OUTROS LIVROS POR ARRUMAR

FICÇÃO

“Uma Catastrófica Visita ao Zoo”, de Joël Dicker (Alfaguara)

Com tradução de José Mário Silva, mais um romance deste autor suíço com mais de 20 milhões de leitores em todo o globo, que recebeu o Prémio de Romance da Academia Francesa.

Zipper e o seu Pai”, de Joseph Roth (Relógio D’Água)

“Eu não tinha pai - quer dizer: nunca cheguei a conhecer o meu pai -, mas o Zipper tinha, Isto conferia ao meu amigo um certo prestígio, como se tivesse um papagaio ou um são-bernardo”, lemos, a começar.

“O Marquês de Bolibar”, de Leo Perutz (Cavalo de Ferro)

Exemplo “perfeito de um romance fantástico em estado puro”, disse Jorge Luís Borges sobre este livro do escritor e matemático nascido em Praga, que foi amigo de Kafka e de Schnitzler.

NÃO-FICÇÃO

“Sobre o Anarquismo”, de Noam Chomsky (Antígona)

Apenas um trecho deste texto assinado em 2005 pelo linguista e filósofo nascido em 1928: “Há muitas formas de pensamento que nos são negadas na sociedade. Não porque sejamos incapazes de as conceber, mas porque se impuseram vários bloqueios que impedem as pessoas de pensar dessas formas.
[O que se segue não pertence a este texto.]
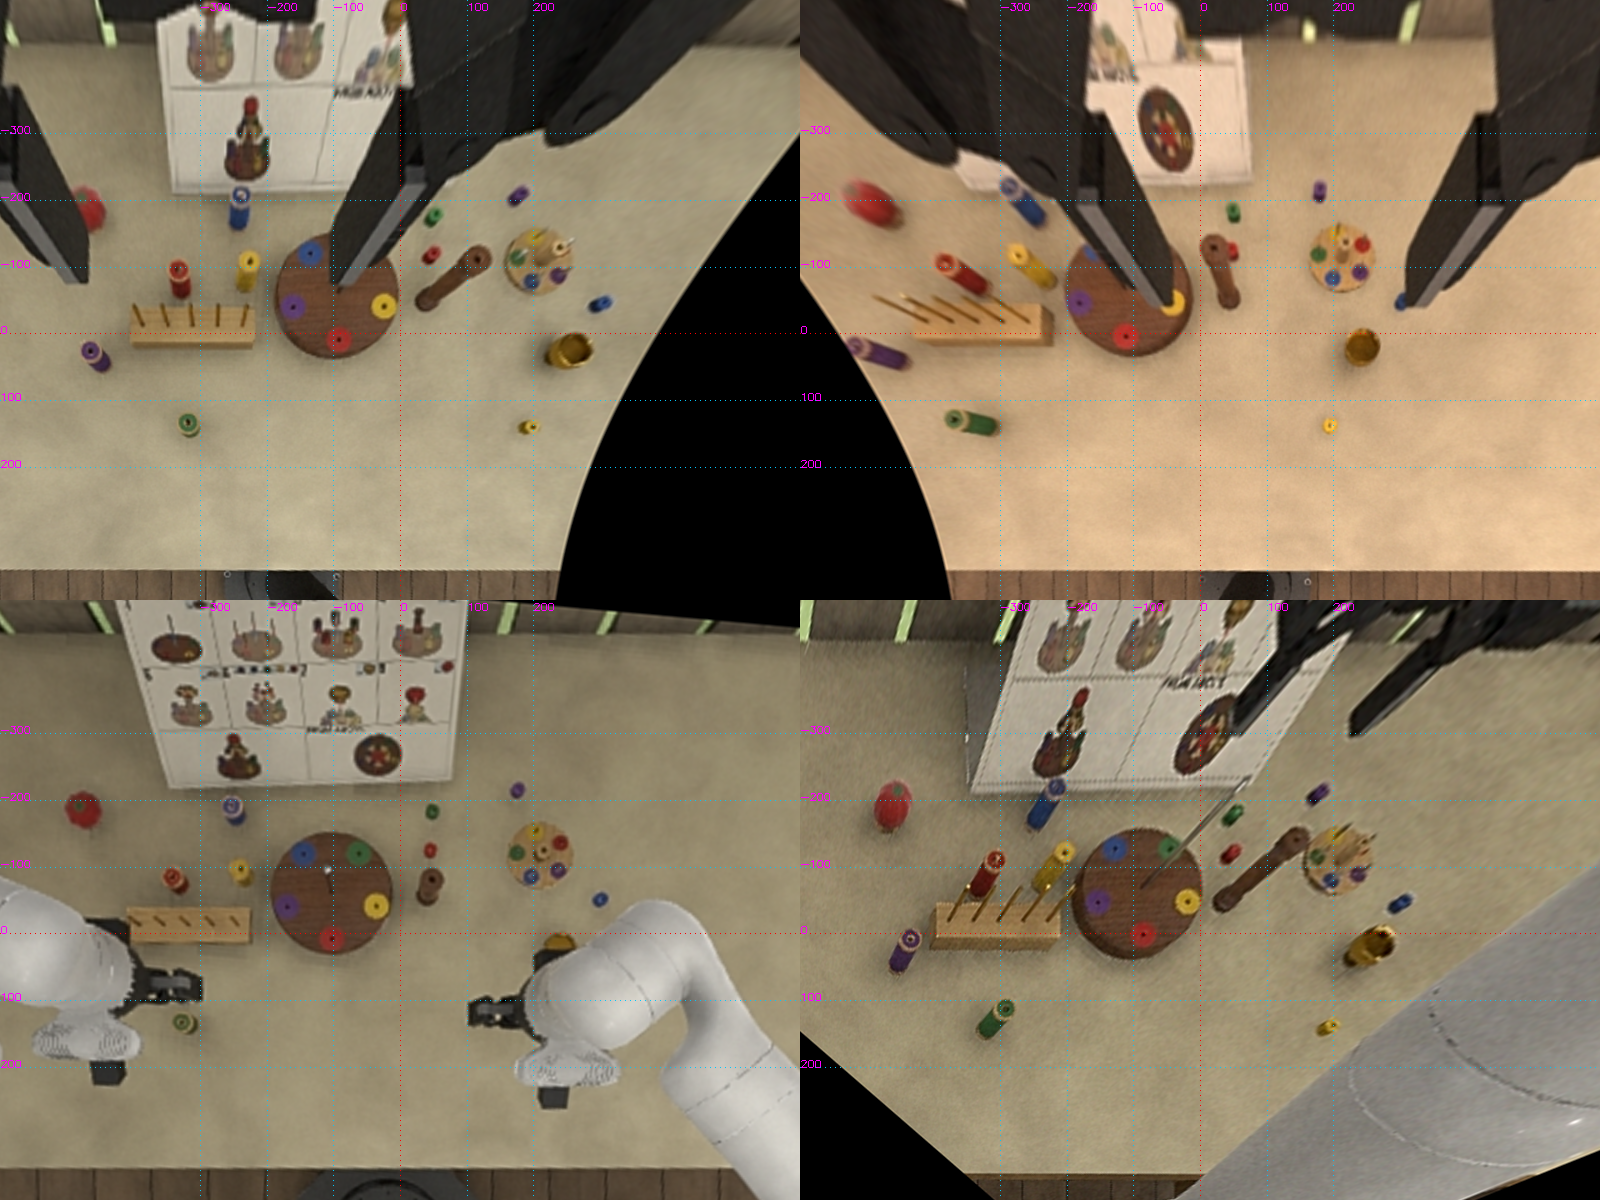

Doutrinação é sobretudo isto.”

“Gaza Está em Toda a Parte”, de Alexandra Lucas Coelho (Caminho)

Um livro importante de reportagem, crónicas e textos publicados, assim como um núcleo de 148 fotografias, “pós-7 de outubro” sobre um território ao qual os jornalistas estão impedidos de ir desde então, mas onde a autora esteve em 2017.

“O Colapso da Verdade”, de Germano Almeida (Ideias de Ler)

Ensaio sobre os riscos trazidos à Europa e ao mundo pela reeleição de Donald Trump, prefaciado por Ana Gomes.